Over 20,000 scientists from 184 countries have now signed on to the second warning by scientists to humanity to dial down its profligate destruction of the ecosystems and environments upon which we all depend. In a short paper, World scientists’ warning to humanity: A second notice, the writers of the second warning (the first was in 1992 and had little effect) initially garnered nearly 15,000 signatures of scientists endorsing the paper. Soon, the total number of scientists signed on exceeded 20,000. So, What’s the big deal?
Scientists and Politics
Most scientists prefer to stay in their labs or out in the field collecting data for the purpose of better understanding some facet of the domain in which their research specializes. Typically, they are not all that political. But things have gotten so far out of kilter in the relationship between science and public policy that the dangers of governments continuing to do next to nothing about the converging crises of our time spurred some scientists into action. Now, their warning is getting a great deal more attention than most publications of scientific origin.
Altmetric tracks the mentioning of scientific reports in diverse media. The paper was published in 2017 in the journal BioScience, not exactly a top favorite of social media. However, Altmetric reports that ‘the warning’ ranked within the top 5% of all research outputs scored by Altmetric
The “altmetric attention score” is a measure of the quality and quantity of online attention that it has received. The score for the warning paper is 7382, which is in the 99th percentile of over 10 million research outputs Altmetric has tracked. It is the number 6 top paper published since global Altmetric records began, first of similar age. Most papers in the top 100 score below 600. In other words, people are paying attention, as well they might.

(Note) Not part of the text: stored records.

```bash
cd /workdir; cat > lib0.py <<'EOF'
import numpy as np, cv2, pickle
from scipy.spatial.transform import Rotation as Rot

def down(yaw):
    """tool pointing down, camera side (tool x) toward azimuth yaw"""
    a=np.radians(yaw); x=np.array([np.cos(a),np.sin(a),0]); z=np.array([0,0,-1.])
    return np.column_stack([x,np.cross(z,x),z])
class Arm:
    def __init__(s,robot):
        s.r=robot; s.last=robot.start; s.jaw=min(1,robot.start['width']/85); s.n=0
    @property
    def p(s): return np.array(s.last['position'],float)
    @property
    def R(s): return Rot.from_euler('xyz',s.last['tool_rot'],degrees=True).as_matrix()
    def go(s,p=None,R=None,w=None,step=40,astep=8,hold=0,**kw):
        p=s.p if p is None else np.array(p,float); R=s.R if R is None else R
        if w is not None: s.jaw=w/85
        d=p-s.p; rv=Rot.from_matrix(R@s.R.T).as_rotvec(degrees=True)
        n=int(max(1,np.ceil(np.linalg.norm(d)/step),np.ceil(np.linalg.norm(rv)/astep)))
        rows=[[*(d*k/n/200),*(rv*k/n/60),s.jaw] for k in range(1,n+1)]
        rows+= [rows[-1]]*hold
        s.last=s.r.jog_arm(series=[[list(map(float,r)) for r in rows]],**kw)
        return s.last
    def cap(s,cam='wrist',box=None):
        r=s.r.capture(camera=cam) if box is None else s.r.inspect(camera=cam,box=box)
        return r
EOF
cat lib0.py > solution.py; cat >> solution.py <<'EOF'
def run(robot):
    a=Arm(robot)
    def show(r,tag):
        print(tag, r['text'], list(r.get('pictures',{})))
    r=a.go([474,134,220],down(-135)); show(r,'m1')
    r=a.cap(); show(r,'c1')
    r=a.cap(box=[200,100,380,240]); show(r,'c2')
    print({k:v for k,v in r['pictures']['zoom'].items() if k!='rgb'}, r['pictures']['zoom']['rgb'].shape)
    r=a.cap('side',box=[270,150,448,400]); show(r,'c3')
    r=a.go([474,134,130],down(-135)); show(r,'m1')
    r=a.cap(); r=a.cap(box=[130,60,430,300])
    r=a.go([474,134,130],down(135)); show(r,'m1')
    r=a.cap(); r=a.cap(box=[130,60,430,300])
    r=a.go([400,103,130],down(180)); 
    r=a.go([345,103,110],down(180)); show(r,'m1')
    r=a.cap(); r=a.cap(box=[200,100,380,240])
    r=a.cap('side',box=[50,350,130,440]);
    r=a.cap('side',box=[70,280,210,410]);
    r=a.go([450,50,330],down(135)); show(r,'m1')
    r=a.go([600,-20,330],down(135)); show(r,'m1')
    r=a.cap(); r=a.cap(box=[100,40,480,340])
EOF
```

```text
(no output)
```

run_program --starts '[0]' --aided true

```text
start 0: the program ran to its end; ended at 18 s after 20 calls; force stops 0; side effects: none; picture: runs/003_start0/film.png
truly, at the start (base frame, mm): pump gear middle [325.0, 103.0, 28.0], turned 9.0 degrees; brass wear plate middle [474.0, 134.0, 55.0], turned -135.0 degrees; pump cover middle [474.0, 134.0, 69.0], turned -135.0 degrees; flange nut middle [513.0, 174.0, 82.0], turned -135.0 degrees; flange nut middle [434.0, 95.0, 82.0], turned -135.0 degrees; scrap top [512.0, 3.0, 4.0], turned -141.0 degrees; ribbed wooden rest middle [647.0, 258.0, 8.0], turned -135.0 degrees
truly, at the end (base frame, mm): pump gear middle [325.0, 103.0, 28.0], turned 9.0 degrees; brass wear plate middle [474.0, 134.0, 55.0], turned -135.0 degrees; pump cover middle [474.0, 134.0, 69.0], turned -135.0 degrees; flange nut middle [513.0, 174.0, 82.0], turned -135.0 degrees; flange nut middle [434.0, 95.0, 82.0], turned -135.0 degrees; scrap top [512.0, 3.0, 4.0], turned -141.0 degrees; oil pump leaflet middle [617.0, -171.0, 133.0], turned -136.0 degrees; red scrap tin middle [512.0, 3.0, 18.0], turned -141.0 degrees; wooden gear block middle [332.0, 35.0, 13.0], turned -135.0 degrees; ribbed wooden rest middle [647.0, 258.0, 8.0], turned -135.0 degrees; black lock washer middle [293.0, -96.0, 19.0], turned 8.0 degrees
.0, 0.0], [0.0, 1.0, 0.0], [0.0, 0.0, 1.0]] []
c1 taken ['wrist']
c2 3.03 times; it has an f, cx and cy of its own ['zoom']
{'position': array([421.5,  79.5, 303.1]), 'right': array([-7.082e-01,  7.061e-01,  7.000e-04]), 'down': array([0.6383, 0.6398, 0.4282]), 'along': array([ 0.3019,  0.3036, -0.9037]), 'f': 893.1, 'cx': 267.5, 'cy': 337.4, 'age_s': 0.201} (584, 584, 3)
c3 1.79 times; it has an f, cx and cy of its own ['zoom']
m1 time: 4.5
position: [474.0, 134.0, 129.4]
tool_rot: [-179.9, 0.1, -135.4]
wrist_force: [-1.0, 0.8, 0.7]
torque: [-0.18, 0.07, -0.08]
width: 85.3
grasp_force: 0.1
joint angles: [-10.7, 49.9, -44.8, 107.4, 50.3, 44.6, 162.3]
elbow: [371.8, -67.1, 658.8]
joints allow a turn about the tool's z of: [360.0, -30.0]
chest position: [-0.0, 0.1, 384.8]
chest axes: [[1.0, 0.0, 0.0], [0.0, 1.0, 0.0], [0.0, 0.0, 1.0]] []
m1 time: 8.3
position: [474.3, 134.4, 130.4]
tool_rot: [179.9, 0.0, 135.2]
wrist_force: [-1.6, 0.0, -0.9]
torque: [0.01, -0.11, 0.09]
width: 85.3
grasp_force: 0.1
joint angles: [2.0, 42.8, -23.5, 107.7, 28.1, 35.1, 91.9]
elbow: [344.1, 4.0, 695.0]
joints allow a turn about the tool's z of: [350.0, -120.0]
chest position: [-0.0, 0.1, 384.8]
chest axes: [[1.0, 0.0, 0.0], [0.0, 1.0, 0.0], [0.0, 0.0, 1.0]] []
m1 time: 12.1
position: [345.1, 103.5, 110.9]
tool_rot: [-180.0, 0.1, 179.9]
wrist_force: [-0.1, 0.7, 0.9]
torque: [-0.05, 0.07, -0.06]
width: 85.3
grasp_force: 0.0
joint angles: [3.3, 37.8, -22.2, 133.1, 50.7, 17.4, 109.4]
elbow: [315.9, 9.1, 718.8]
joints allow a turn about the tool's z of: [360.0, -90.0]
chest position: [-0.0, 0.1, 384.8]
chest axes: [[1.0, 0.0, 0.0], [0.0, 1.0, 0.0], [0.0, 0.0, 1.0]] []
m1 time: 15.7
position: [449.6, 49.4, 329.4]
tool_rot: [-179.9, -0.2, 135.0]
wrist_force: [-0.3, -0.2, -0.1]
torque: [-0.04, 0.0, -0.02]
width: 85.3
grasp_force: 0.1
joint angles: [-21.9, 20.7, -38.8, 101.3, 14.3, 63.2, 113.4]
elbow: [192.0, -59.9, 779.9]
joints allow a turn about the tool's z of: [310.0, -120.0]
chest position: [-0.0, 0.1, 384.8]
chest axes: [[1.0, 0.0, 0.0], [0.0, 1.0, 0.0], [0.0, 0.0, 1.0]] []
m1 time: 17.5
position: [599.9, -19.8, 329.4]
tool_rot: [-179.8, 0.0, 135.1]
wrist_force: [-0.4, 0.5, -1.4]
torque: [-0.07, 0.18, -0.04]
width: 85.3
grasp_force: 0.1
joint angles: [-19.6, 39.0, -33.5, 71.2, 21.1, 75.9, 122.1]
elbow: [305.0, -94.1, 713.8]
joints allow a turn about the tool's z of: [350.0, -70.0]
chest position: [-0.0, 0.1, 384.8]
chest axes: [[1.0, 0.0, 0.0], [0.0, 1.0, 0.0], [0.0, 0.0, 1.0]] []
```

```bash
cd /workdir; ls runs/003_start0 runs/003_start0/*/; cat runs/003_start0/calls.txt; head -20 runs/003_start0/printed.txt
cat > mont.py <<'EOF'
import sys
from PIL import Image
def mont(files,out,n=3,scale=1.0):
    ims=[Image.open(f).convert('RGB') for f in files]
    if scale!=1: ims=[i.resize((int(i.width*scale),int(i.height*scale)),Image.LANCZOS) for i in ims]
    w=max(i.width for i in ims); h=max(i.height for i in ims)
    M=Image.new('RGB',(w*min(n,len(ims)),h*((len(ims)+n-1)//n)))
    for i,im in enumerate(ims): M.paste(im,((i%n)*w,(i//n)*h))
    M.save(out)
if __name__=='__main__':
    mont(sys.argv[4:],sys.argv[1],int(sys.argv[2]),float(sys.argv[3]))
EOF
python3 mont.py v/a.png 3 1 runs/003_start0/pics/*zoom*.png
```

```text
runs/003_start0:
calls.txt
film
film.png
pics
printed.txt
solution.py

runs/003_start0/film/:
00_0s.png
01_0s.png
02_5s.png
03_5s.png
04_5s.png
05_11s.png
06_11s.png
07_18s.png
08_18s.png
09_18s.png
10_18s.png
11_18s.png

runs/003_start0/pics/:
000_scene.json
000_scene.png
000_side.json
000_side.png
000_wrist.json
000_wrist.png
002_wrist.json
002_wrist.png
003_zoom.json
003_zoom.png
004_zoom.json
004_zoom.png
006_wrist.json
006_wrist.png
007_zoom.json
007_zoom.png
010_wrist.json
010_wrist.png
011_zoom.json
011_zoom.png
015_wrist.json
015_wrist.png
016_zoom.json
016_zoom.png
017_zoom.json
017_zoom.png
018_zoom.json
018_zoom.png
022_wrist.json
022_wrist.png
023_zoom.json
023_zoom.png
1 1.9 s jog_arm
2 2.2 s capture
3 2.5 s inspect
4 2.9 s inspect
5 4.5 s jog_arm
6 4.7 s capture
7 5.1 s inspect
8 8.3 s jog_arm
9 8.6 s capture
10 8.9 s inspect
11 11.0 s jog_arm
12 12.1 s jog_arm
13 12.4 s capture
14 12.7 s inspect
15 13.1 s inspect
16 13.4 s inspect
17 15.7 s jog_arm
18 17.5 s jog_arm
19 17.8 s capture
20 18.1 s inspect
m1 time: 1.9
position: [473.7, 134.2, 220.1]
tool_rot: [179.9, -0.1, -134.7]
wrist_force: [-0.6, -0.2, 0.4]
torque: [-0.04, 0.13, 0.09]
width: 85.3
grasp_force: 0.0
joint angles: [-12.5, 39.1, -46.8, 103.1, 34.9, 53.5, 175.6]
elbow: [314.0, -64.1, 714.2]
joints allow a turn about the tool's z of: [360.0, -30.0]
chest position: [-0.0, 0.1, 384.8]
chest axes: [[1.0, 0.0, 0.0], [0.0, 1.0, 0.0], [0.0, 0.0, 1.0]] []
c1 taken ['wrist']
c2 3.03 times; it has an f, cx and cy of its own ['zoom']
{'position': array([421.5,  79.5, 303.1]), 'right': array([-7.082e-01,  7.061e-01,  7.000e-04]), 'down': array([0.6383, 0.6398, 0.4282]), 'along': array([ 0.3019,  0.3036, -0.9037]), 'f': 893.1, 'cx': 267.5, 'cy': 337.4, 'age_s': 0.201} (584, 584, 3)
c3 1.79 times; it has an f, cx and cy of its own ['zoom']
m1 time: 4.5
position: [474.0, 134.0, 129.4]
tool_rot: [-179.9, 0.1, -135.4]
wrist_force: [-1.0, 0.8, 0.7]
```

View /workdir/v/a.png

The warning paper is subtitled “A Second Notice,” because a first such warning was issued by scientists in 1992. The new Warning is short and to the point. As I mentioned above, the first notice was widely ignored. Things just kept getting worse as governments and some corporations gave obligatory lip service to “going green” in their business-as-usual operations, while dodging any serious policy questions.
Social psychologists have struggled with the difficult issues of how it is that even when confronted with overwhelming evidence, so many people avoid or deny the reality of increasing climate instabilities. Of course, confirmation bias plays a big role for the individual who is part of a social group whose ideology or world view conflicts with the facts of climate science. However, the power of corporate media, which dominate most public channels of communication, from talk radio and cable TV ‘news’ to social media, steers how the little public discussion of the topic is framed and circumscribed. The corporate state frames the issue as “controversial,” as does the propaganda of the fossil fuel industries and their political allies and agents in Congress and the White House.
Messengers of scientific fact are generally sidelined; they do not get a seat on the Sunday talk shows. Discussion of the most urgent confluence of crises humanity has ever faced is stifled. Perhaps the exposure of this powerful document via online channels may be able to draw the attention it deserves.